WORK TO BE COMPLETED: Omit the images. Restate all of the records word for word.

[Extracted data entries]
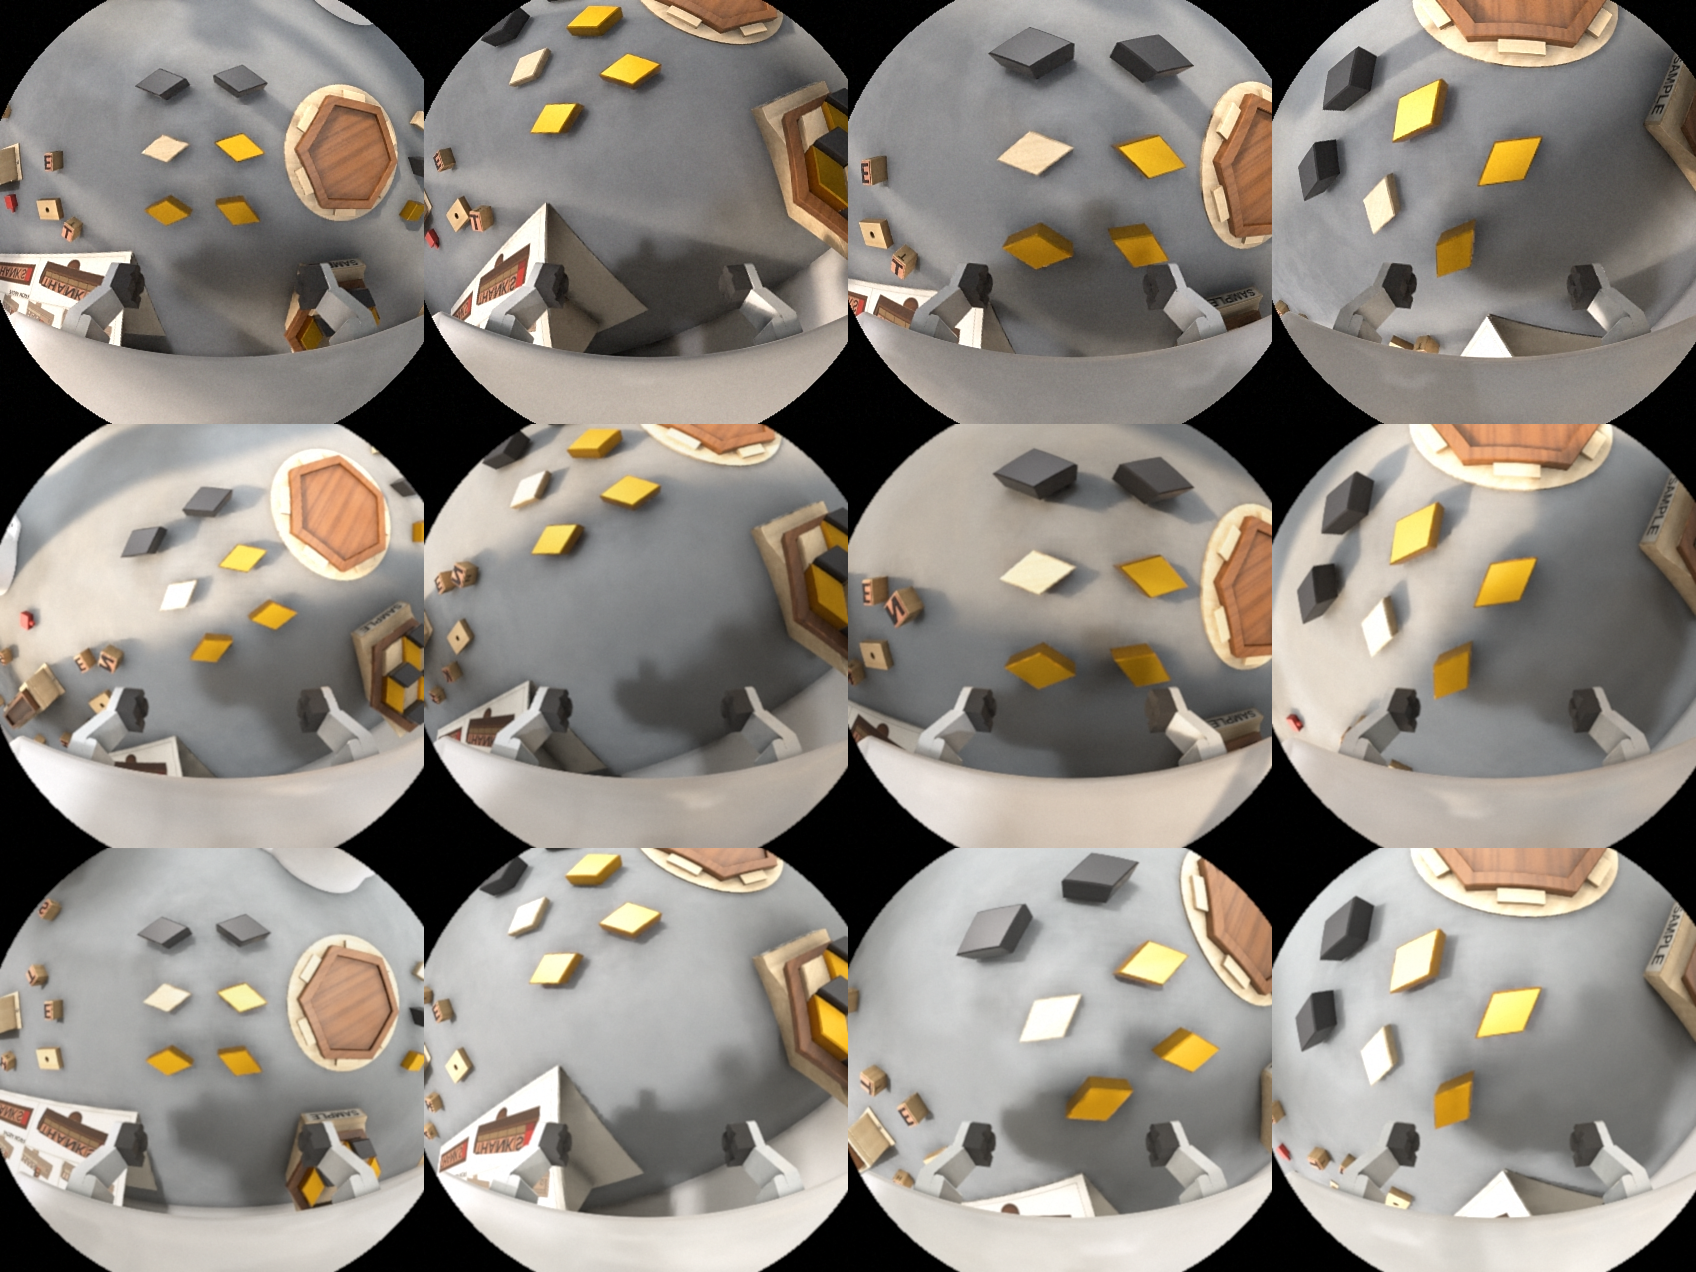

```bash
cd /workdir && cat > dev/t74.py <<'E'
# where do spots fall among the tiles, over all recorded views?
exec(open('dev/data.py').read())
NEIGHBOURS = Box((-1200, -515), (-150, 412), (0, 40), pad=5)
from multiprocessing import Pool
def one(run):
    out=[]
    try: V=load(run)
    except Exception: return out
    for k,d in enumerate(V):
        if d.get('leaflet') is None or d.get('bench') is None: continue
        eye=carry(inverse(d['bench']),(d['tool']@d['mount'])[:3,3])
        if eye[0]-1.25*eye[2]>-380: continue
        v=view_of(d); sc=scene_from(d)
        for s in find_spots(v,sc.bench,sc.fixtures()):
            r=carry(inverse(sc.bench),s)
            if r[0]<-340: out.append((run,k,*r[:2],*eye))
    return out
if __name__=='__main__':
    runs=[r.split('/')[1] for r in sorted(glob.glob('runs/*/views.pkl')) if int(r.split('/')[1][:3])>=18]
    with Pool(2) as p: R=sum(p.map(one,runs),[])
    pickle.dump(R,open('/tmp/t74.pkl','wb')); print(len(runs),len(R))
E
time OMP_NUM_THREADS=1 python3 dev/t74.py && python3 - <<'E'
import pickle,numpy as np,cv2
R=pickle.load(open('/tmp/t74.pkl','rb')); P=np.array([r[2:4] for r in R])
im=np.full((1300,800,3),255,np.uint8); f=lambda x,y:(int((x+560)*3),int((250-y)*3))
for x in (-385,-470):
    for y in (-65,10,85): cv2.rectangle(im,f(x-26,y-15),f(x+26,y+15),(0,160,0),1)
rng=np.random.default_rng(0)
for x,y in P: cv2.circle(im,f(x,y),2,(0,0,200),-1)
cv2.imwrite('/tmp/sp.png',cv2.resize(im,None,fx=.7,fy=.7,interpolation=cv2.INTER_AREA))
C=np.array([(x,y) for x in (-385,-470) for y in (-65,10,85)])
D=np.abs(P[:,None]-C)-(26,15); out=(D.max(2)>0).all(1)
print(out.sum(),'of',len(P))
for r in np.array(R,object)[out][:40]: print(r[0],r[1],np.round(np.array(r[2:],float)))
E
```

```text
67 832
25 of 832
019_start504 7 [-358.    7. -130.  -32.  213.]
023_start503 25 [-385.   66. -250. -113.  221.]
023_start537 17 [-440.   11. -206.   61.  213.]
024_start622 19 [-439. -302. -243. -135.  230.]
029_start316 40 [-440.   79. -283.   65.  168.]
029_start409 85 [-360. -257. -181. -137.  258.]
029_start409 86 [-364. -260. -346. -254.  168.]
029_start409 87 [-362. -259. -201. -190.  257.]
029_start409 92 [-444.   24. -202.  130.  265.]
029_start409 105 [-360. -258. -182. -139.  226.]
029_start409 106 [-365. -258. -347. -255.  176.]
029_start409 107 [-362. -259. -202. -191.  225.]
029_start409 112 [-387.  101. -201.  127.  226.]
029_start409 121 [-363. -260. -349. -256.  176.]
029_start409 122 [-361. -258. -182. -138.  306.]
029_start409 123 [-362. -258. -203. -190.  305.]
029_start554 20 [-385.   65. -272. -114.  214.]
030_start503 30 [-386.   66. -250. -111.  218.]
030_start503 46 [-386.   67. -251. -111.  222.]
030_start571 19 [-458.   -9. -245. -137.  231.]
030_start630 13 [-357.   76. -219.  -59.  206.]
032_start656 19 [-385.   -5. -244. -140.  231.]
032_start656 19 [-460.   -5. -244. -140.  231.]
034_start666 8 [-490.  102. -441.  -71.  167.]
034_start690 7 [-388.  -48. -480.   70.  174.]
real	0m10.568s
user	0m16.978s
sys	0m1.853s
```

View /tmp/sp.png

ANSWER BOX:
```bash
cd /workdir && cat > dev/t74.py <<'E'
# where do spots fall among the tiles, over all recorded views?
exec(open('dev/data.py').read())
NEIGHBOURS = Box((-1200, -515), (-150, 412), (0, 40), pad=5)
from multiprocessing import Pool
def one(run):
    out=[]
    try: V=load(run)
    except Exception: return out
    for k,d in enumerate(V):
        if d.get('leaflet') is None or d.get('bench') is None: continue
        eye=carry(inverse(d['bench']),(d['tool']@d['mount'])[:3,3])
        if eye[0]-1.25*eye[2]>-380: continue
        v=view_of(d); sc=scene_from(d)
        for s in find_spots(v,sc.bench,sc.fixtures()):
            r=carry(inverse(sc.bench),s)
            if r[0]<-340: out.append((run,k,*r[:2],*eye))
    return out
if __name__=='__main__':
    runs=[r.split('/')[1] for r in sorted(glob.glob('runs/*/views.pkl')) if int(r.split('/')[1][:3])>=18]
    with Pool(2) as p: R=sum(p.map(one,runs),[])
    pickle.dump(R,open('/tmp/t74.pkl','wb')); print(len(runs),len(R))
E
time OMP_NUM_THREADS=1 python3 dev/t74.py && python3 - <<'E'
import pickle,numpy as np,cv2
R=pickle.load(open('/tmp/t74.pkl','rb')); P=np.array([r[2:4] for r in R])
im=np.full((1300,800,3),255,np.uint8); f=lambda x,y:(int((x+560)*3),int((250-y)*3))
for x in (-385,-470):
    for y in (-65,10,85): cv2.rectangle(im,f(x-26,y-15),f(x+26,y+15),(0,160,0),1)
rng=np.random.default_rng(0)
for x,y in P: cv2.circle(im,f(x,y),2,(0,0,200),-1)
cv2.imwrite('/tmp/sp.png',cv2.resize(im,None,fx=.7,fy=.7,interpolation=cv2.INTER_AREA))
C=np.array([(x,y) for x in (-385,-470) for y in (-65,10,85)])
D=np.abs(P[:,None]-C)-(26,15); out=(D.max(2)>0).all(1)
print(out.sum(),'of',len(P))
for r in np.array(R,object)[out][:40]: print(r[0],r[1],np.round(np.array(r[2:],float)))
E
```

```text
67 832
25 of 832
019_start504 7 [-358.    7. -130.  -32.  213.]
023_start503 25 [-385.   66. -250. -113.  221.]
023_start537 17 [-440.   11. -206.   61.  213.]
024_start622 19 [-439. -302. -243. -135.  230.]
029_start316 40 [-440.   79. -283.   65.  168.]
029_start409 85 [-360. -257. -181. -137.  258.]
029_start409 86 [-364. -260. -346. -254.  168.]
029_start409 87 [-362. -259. -201. -190.  257.]
029_start409 92 [-444.   24. -202.  130.  265.]
029_start409 105 [-360. -258. -182. -139.  226.]
029_start409 106 [-365. -258. -347. -255.  176.]
029_start409 107 [-362. -259. -202. -191.  225.]
029_start409 112 [-387.  101. -201.  127.  226.]
029_start409 121 [-363. -260. -349. -256.  176.]
029_start409 122 [-361. -258. -182. -138.  306.]
029_start409 123 [-362. -258. -203. -190.  305.]
029_start554 20 [-385.   65. -272. -114.  214.]
030_start503 30 [-386.   66. -250. -111.  218.]
030_start503 46 [-386.   67. -251. -111.  222.]
030_start571 19 [-458.   -9. -245. -137.  231.]
030_start630 13 [-357.   76. -219.  -59.  206.]
032_start656 19 [-385.   -5. -244. -140.  231.]
032_start656 19 [-460.   -5. -244. -140.  231.]
034_start666 8 [-490.  102. -441.  -71.  167.]
034_start690 7 [-388.  -48. -480.   70.  174.]
real	0m10.568s
user	0m16.978s
sys	0m1.853s
```

View /tmp/sp.png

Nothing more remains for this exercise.